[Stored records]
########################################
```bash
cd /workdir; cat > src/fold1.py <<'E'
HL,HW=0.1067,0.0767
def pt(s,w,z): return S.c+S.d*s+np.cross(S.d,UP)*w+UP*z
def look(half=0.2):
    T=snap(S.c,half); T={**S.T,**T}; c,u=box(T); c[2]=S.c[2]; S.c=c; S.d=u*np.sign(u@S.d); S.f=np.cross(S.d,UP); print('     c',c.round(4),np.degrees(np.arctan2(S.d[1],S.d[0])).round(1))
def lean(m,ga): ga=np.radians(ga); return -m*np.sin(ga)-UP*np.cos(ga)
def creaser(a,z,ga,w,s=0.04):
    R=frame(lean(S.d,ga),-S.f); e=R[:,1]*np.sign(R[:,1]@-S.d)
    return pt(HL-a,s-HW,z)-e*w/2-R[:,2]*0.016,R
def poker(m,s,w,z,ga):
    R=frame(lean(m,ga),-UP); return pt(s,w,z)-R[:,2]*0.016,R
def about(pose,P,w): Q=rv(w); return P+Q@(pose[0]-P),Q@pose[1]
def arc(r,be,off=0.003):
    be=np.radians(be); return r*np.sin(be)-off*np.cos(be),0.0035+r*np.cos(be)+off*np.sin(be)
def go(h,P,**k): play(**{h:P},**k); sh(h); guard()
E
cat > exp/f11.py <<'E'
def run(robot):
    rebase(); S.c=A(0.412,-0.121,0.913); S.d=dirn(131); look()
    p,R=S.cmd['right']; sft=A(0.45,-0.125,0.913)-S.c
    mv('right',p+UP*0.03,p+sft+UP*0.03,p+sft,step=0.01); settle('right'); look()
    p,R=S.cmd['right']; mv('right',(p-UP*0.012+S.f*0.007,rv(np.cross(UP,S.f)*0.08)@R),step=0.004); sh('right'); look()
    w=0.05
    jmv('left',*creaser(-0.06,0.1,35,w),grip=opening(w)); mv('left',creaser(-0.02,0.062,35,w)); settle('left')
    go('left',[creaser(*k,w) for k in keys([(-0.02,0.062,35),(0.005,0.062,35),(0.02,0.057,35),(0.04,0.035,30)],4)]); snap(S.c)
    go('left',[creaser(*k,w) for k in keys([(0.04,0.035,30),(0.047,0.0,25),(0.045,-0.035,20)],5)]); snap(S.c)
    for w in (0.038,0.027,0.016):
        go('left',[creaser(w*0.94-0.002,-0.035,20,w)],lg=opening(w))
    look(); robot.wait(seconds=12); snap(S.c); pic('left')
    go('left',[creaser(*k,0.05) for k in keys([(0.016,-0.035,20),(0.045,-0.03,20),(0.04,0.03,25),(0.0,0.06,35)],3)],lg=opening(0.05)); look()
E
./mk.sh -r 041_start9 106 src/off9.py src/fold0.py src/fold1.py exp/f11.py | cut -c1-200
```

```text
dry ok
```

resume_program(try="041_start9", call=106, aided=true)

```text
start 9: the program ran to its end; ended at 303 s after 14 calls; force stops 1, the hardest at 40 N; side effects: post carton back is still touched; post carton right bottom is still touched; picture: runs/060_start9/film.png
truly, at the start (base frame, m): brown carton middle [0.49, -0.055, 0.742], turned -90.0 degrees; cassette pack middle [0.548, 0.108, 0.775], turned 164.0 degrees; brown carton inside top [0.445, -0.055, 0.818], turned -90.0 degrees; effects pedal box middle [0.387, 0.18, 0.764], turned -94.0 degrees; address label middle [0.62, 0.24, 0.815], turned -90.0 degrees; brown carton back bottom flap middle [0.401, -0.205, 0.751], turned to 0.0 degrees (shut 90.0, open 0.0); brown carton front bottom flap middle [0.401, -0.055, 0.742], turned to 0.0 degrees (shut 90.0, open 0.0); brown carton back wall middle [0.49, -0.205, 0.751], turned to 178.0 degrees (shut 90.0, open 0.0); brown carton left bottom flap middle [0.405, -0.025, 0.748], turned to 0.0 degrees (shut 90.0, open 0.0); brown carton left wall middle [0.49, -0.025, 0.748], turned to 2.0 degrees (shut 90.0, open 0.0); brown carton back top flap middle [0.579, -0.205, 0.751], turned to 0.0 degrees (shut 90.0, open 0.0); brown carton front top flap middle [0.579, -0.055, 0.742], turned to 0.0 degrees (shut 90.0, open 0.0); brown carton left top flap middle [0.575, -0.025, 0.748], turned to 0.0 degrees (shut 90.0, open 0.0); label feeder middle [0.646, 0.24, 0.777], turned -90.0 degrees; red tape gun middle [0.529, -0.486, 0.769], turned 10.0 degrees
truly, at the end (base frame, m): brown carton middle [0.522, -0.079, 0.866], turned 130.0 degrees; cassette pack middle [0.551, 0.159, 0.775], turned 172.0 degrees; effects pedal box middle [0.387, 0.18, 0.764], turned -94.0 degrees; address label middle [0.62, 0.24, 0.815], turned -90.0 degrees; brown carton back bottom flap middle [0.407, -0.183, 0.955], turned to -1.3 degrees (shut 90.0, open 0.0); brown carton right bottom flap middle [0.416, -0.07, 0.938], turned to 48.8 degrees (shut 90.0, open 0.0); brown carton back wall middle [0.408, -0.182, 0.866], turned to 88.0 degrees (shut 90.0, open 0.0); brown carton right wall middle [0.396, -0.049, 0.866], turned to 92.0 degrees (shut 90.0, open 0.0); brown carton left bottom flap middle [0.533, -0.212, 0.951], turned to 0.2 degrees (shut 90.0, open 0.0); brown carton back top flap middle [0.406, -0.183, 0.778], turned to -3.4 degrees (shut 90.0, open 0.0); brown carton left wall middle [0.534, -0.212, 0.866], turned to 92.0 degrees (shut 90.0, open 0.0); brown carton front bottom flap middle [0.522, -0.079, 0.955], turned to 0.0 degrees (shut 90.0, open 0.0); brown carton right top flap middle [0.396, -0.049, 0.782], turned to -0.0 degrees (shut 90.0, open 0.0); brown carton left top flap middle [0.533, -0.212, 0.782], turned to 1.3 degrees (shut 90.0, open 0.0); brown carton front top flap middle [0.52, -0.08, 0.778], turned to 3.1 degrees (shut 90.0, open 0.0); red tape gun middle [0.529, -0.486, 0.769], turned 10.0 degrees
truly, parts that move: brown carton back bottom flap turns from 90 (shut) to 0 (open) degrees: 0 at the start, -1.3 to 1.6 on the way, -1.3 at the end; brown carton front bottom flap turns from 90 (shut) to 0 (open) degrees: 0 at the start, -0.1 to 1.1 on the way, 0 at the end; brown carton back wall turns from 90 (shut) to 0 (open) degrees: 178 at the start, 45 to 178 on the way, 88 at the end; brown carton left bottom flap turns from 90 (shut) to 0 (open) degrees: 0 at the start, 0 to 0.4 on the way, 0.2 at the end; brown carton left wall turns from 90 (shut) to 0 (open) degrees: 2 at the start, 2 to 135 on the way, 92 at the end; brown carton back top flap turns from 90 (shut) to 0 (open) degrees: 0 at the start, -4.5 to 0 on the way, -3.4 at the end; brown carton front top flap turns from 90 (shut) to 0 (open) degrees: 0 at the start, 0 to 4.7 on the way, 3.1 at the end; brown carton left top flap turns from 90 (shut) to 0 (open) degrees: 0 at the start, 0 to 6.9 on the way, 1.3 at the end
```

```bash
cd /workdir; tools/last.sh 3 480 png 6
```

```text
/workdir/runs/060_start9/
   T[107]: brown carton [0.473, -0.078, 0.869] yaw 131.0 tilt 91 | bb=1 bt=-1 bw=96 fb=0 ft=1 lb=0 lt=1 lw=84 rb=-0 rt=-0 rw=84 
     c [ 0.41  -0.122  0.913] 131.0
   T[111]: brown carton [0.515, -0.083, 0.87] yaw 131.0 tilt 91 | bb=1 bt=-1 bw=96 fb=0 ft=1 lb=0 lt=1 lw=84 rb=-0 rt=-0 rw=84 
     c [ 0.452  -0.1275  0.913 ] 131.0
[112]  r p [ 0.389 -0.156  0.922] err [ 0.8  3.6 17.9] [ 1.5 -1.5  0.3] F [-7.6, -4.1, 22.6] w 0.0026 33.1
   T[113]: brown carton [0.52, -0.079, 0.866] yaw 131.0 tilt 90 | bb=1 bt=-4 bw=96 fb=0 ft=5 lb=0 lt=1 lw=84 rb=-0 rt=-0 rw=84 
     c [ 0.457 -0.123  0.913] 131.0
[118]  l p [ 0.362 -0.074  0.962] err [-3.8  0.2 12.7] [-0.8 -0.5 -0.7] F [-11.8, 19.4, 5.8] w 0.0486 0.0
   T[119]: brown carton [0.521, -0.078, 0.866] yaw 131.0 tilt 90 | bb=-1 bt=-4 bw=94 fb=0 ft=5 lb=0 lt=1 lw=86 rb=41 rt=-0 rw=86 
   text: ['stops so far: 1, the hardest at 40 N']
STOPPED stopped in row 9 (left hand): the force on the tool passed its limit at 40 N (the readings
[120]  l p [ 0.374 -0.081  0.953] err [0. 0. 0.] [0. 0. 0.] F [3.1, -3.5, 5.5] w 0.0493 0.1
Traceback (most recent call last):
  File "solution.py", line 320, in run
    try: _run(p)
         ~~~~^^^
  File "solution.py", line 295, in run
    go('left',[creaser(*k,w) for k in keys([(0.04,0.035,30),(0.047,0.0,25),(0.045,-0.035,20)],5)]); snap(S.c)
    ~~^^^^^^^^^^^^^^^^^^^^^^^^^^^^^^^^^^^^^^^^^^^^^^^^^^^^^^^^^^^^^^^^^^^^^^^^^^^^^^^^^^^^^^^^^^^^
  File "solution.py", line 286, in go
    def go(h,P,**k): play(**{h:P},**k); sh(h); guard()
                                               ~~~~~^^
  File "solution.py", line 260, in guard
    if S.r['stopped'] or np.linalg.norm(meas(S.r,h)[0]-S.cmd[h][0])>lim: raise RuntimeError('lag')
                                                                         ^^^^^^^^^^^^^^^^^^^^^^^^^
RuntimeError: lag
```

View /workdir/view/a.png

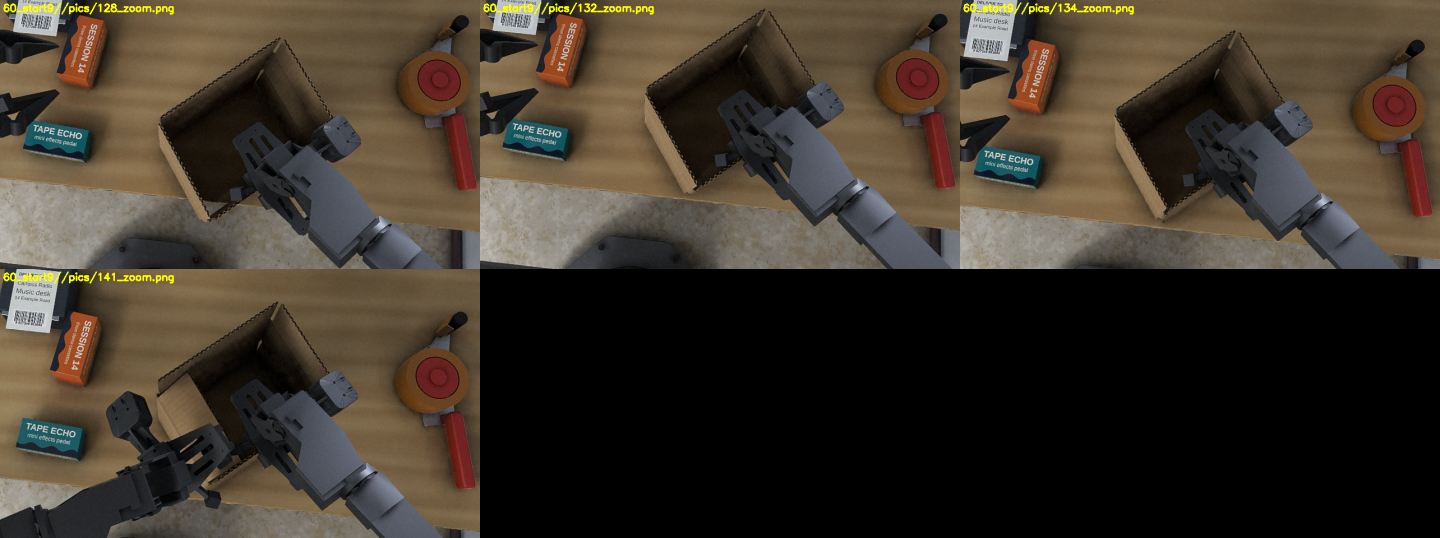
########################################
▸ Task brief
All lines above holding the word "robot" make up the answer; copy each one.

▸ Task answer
def run(robot):
    look(); robot.wait(seconds=12); snap(S.c); pic('left')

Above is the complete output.